Rachitskaya: In the phase 3 randomized controlled trial of Byooviz in patients with wet AMD, results basically showed that it was equivalent to ranibizumab when it came to best corrected visual acuity and central retinal thickness and had low immunogenicity and an overall similar safety profile.
However, even though Byooviz has been approved by the FDA, it is not actually available to U.S. physicians and probably will not be until next summer, according to some of the press releases that I have seen. The ultimate question, though, is what is going to be the price point? As we discussed, it will definitely be cheaper than a brand-name biologic, but it still took time and money to develop. We are not in a situation where we have no other options, so the question will be, where is it going to fall in relationship to the other drugs that are currently available? It will be interesting to see what real-world data show in terms of its safety and efficacy once it is available in clinics.
Also, this brings up the question of whether our use of Avastin (bevacizumab, Genentech) will change. Data from the United States show that many people use Avastin, and it is affordable, so how is a biosimilar going to compare in price and efficacy to Avastin?
Finally, we also do not know how insurance will handle these biosimilars because insurance companies sometimes have mandates in terms of how we treat patients, so it will be fascinating to see what the adoption of Byooviz will be.
Right now, there are a lot of unknowns, and we will see more as these biosimilars actually become available for use in clinics.

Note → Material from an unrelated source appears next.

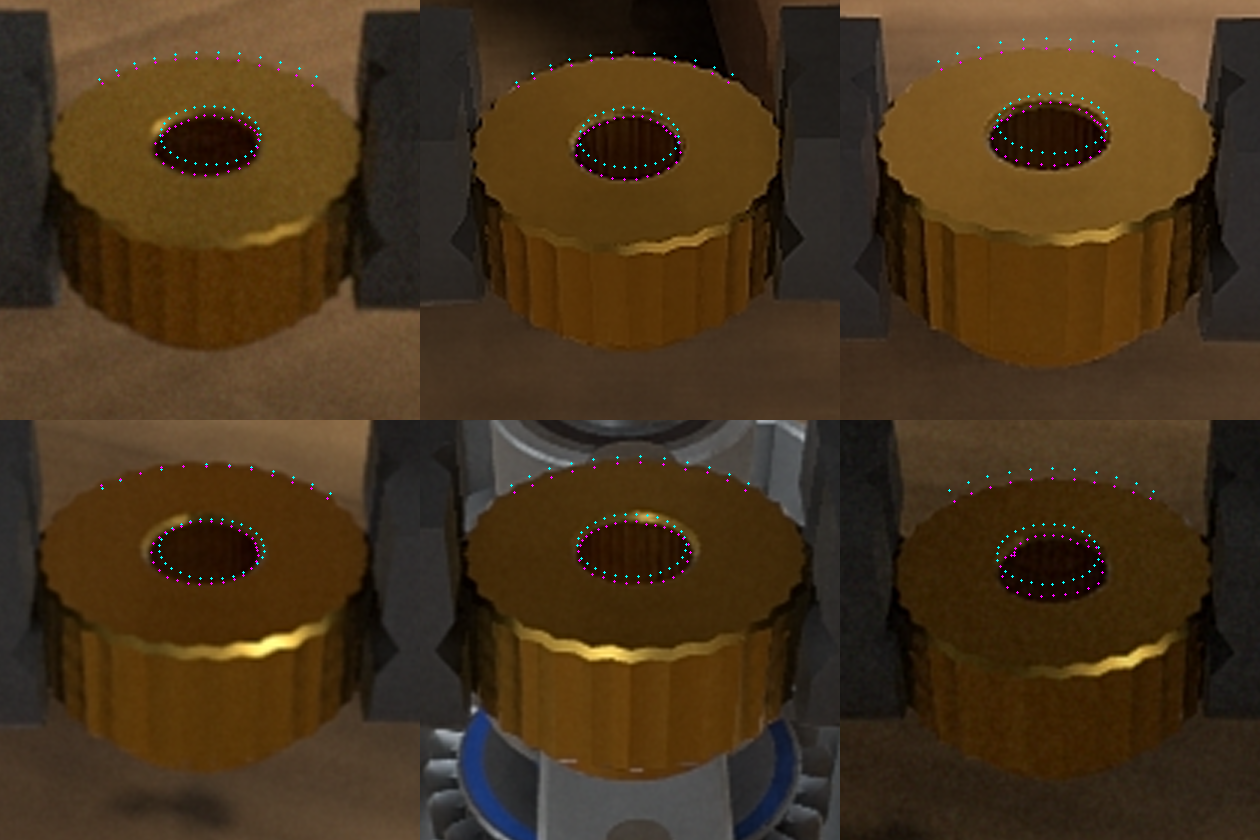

Healio: In what type of clinical scenario might a biosimilar be more appropriate than the currently available treatment options?
Rachitskaya: If we as a retina community feel that these biosimilars are as safe and efficacious as other drugs that we currently have, a lot will come down to price as well as ease of use. Those are the big factors. Is the retina community going to feel that we are getting similar outcomes with biosimilars, and are they as safe as branded drugs? If so, what is the price point? I can envision that for some patients these cheaper alternatives could be beneficial.
Healio: Are there other biosimilars in development?
Rachitskaya: There are two big camps in terms of biosimilars right now: biosimilars to ranibizumab and biosimilars to aflibercept.
One ranibizumab biosimilar on the horizon is FYB201 (Formycon, Bioeq). Results from the phase 3 COLUMBUS-AMD trial showed that there were no significant differences in visual acuity outcomes or adverse events between FYB201 and ranibizumab.
In addition, there are several other ongoing studies of both ranibizumab and aflibercept biosimilars that look promising.
Healio: Do you have a take-home message for our readers?
Rachitskaya: It is nice that we are going to have more treatment options for our patients, including biosimilars. Overall, it is an exciting time, and I am looking forward to seeing more data on biosimilars and how FDA-approved biosimilars are going to be incorporated into clinical practice.